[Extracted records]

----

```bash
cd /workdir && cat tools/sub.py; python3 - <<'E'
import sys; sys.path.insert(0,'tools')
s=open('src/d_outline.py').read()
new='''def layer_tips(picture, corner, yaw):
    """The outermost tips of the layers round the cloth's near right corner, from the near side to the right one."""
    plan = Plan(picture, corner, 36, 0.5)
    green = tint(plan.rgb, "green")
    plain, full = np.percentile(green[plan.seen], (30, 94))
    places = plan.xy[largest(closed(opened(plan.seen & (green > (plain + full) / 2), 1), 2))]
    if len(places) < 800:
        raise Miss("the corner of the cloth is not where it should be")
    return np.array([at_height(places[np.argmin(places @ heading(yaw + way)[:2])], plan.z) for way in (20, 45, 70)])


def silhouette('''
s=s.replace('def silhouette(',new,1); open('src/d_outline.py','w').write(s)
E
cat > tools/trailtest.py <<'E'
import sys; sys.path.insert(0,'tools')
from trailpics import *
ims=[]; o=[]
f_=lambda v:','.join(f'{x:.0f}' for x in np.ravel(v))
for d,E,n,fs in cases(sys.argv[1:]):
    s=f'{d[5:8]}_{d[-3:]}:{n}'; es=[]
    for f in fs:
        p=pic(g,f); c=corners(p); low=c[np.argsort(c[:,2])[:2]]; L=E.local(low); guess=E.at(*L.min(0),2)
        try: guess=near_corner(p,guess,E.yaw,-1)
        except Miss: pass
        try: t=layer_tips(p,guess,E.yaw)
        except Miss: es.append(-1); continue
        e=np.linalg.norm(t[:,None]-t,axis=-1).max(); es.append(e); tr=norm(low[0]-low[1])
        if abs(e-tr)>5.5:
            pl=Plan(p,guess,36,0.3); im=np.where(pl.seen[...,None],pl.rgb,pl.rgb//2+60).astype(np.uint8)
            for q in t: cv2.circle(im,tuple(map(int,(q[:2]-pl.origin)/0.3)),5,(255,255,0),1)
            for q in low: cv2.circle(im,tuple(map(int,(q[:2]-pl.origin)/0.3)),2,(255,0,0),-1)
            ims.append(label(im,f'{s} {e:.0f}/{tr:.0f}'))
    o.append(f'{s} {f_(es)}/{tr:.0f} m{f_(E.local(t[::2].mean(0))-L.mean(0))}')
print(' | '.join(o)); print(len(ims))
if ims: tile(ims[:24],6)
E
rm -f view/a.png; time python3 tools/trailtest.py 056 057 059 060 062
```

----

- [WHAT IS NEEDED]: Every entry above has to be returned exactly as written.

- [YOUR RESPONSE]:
```bash
cd /workdir && cat tools/sub.py; python3 - <<'E'
import sys; sys.path.insert(0,'tools')
s=open('src/d_outline.py').read()
new='''def layer_tips(picture, corner, yaw):
    """The outermost tips of the layers round the cloth's near right corner, from the near side to the right one."""
    plan = Plan(picture, corner, 36, 0.5)
    green = tint(plan.rgb, "green")
    plain, full = np.percentile(green[plan.seen], (30, 94))
    places = plan.xy[largest(closed(opened(plan.seen & (green > (plain + full) / 2), 1), 2))]
    if len(places) < 800:
        raise Miss("the corner of the cloth is not where it should be")
    return np.array([at_height(places[np.argmin(places @ heading(yaw + way)[:2])], plan.z) for way in (20, 45, 70)])


def silhouette('''
s=s.replace('def silhouette(',new,1); open('src/d_outline.py','w').write(s)
E
cat > tools/trailtest.py <<'E'
import sys; sys.path.insert(0,'tools')
from trailpics import *
ims=[]; o=[]
f_=lambda v:','.join(f'{x:.0f}' for x in np.ravel(v))
for d,E,n,fs in cases(sys.argv[1:]):
    s=f'{d[5:8]}_{d[-3:]}:{n}'; es=[]
    for f in fs:
        p=pic(g,f); c=corners(p); low=c[np.argsort(c[:,2])[:2]]; L=E.local(low); guess=E.at(*L.min(0),2)
        try: guess=near_corner(p,guess,E.yaw,-1)
        except Miss: pass
        try: t=layer_tips(p,guess,E.yaw)
        except Miss: es.append(-1); continue
        e=np.linalg.norm(t[:,None]-t,axis=-1).max(); es.append(e); tr=norm(low[0]-low[1])
        if abs(e-tr)>5.5:
            pl=Plan(p,guess,36,0.3); im=np.where(pl.seen[...,None],pl.rgb,pl.rgb//2+60).astype(np.uint8)
            for q in t: cv2.circle(im,tuple(map(int,(q[:2]-pl.origin)/0.3)),5,(255,255,0),1)
            for q in low: cv2.circle(im,tuple(map(int,(q[:2]-pl.origin)/0.3)),2,(255,0,0),-1)
            ims.append(label(im,f'{s} {e:.0f}/{tr:.0f}'))
    o.append(f'{s} {f_(es)}/{tr:.0f} m{f_(E.local(t[::2].mean(0))-L.mean(0))}')
print(' | '.join(o)); print(len(ims))
if ims: tile(ims[:24],6)
E
rm -f view/a.png; time python3 tools/trailtest.py 056 057 059 060 062
```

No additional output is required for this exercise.